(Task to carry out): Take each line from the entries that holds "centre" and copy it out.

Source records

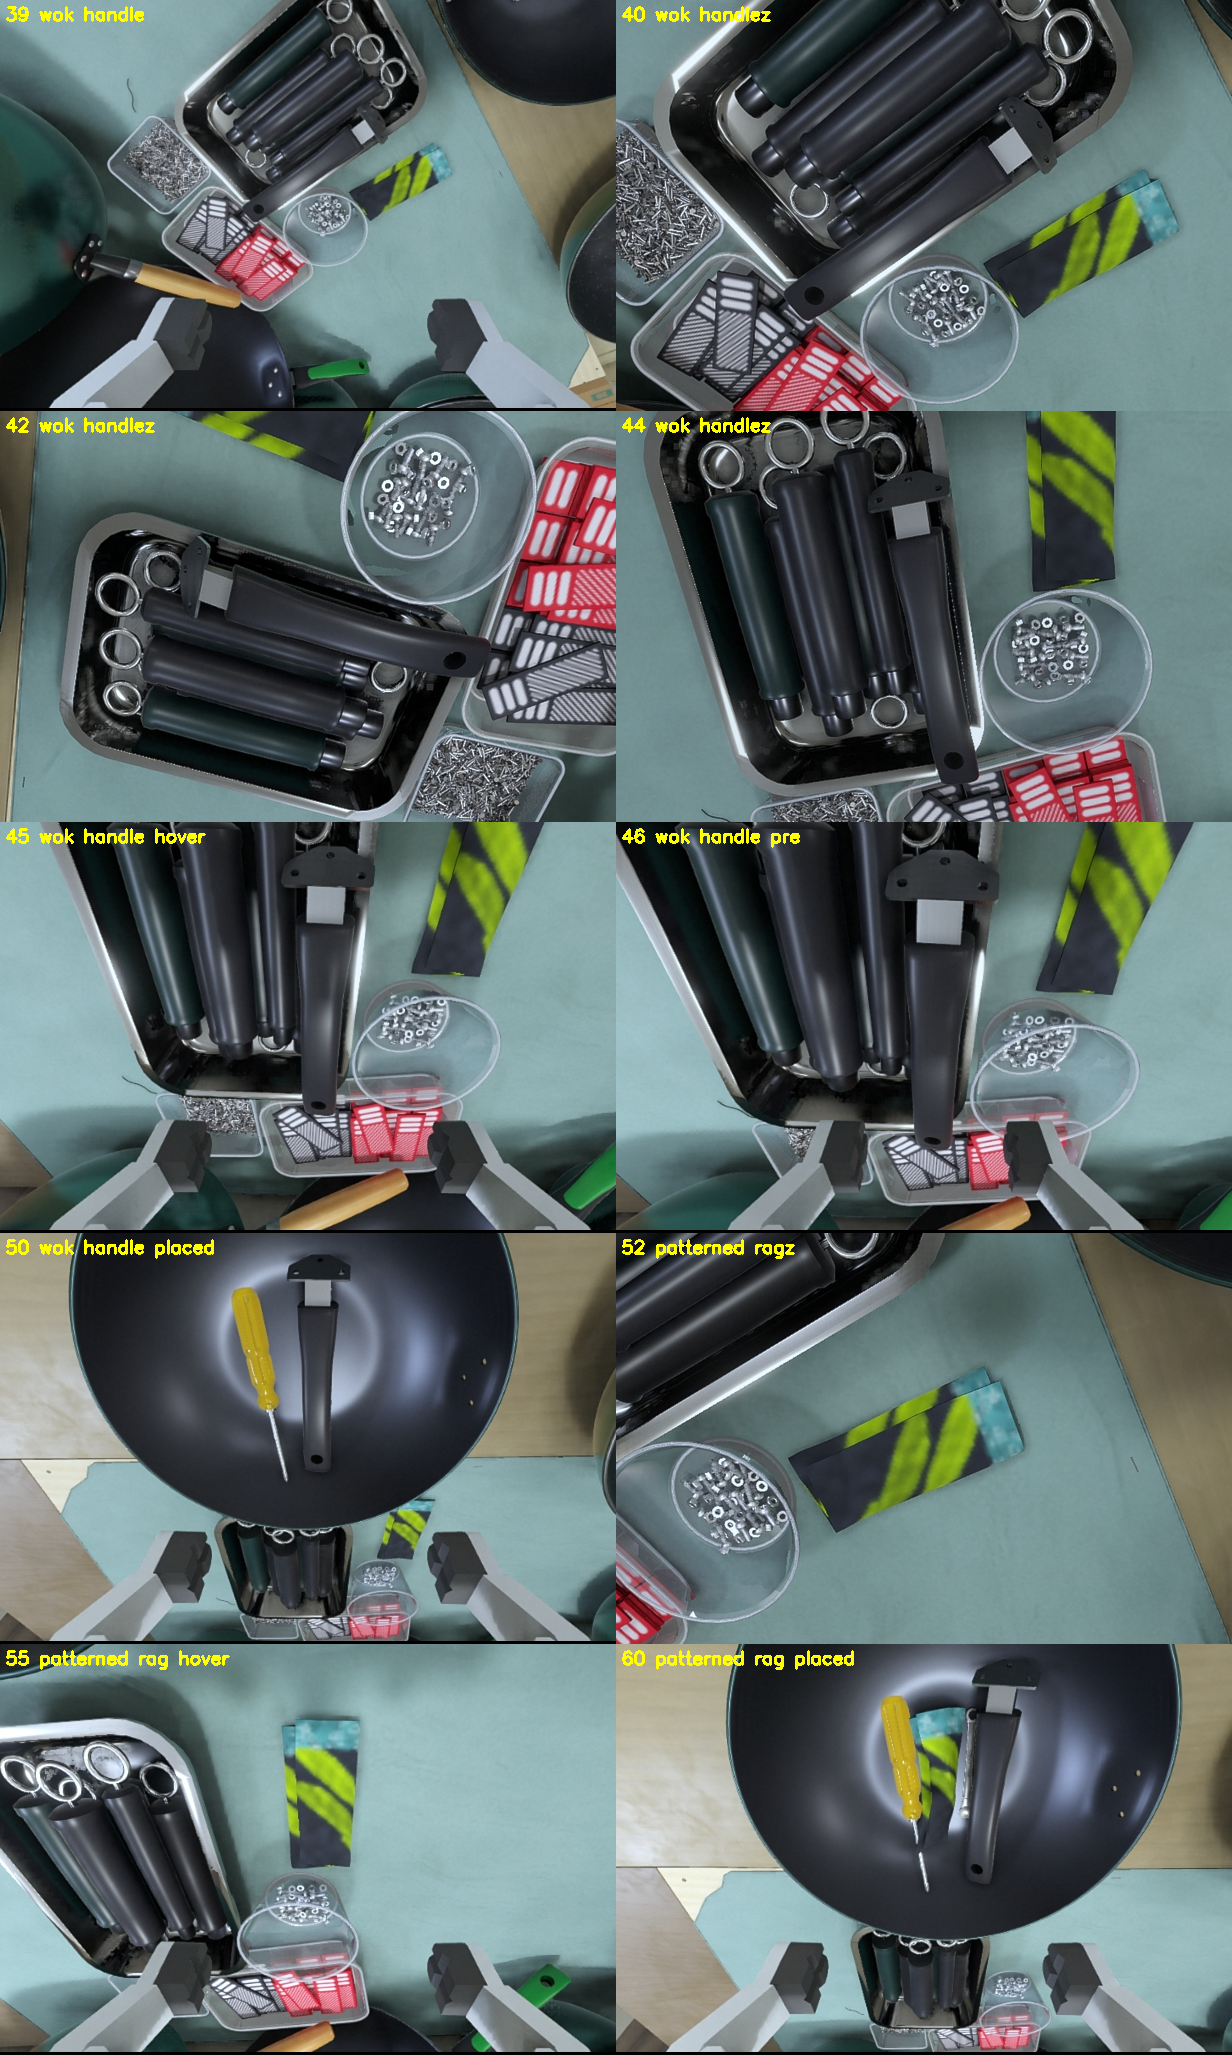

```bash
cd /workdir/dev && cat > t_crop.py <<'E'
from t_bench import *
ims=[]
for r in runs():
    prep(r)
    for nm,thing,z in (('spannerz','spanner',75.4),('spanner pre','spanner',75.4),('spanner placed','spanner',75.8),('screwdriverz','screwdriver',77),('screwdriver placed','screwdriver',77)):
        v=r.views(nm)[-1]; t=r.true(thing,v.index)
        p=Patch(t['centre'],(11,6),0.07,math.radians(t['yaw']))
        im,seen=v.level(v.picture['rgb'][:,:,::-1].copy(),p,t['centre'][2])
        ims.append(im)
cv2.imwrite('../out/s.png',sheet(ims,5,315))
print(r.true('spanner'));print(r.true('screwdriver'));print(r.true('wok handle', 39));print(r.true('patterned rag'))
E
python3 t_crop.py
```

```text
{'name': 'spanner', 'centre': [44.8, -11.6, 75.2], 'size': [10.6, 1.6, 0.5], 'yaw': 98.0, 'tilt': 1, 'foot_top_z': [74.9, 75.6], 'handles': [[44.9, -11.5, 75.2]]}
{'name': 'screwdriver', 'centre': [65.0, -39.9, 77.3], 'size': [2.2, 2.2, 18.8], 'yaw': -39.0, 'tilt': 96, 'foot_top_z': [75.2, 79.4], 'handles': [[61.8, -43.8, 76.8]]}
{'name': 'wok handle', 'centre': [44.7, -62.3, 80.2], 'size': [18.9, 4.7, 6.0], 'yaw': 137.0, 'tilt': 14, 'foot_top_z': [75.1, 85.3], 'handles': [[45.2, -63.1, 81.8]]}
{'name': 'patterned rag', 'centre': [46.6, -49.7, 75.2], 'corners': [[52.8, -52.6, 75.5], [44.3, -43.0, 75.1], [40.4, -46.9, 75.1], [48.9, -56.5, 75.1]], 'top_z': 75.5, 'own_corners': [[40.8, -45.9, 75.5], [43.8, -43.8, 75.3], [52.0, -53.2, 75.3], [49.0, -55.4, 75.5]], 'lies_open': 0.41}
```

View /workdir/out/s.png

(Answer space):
        p=Patch(t['centre'],(11,6),0.07,math.radians(t['yaw']))
        im,seen=v.level(v.picture['rgb'][:,:,::-1].copy(),p,t['centre'][2])
{'name': 'spanner', 'centre': [44.8, -11.6, 75.2], 'size': [10.6, 1.6, 0.5], 'yaw': 98.0, 'tilt': 1, 'foot_top_z': [74.9, 75.6], 'handles': [[44.9, -11.5, 75.2]]}
{'name': 'screwdriver', 'centre': [65.0, -39.9, 77.3], 'size': [2.2, 2.2, 18.8], 'yaw': -39.0, 'tilt': 96, 'foot_top_z': [75.2, 79.4], 'handles': [[61.8, -43.8, 76.8]]}
{'name': 'wok handle', 'centre': [44.7, -62.3, 80.2], 'size': [18.9, 4.7, 6.0], 'yaw': 137.0, 'tilt': 14, 'foot_top_z': [75.1, 85.3], 'handles': [[45.2, -63.1, 81.8]]}
{'name': 'patterned rag', 'centre': [46.6, -49.7, 75.2], 'corners': [[52.8, -52.6, 75.5], [44.3, -43.0, 75.1], [40.4, -46.9, 75.1], [48.9, -56.5, 75.1]], 'top_z': 75.5, 'own_corners': [[40.8, -45.9, 75.5], [43.8, -43.8, 75.3], [52.0, -53.2, 75.3], [49.0, -55.4, 75.5]], 'lies_open': 0.41}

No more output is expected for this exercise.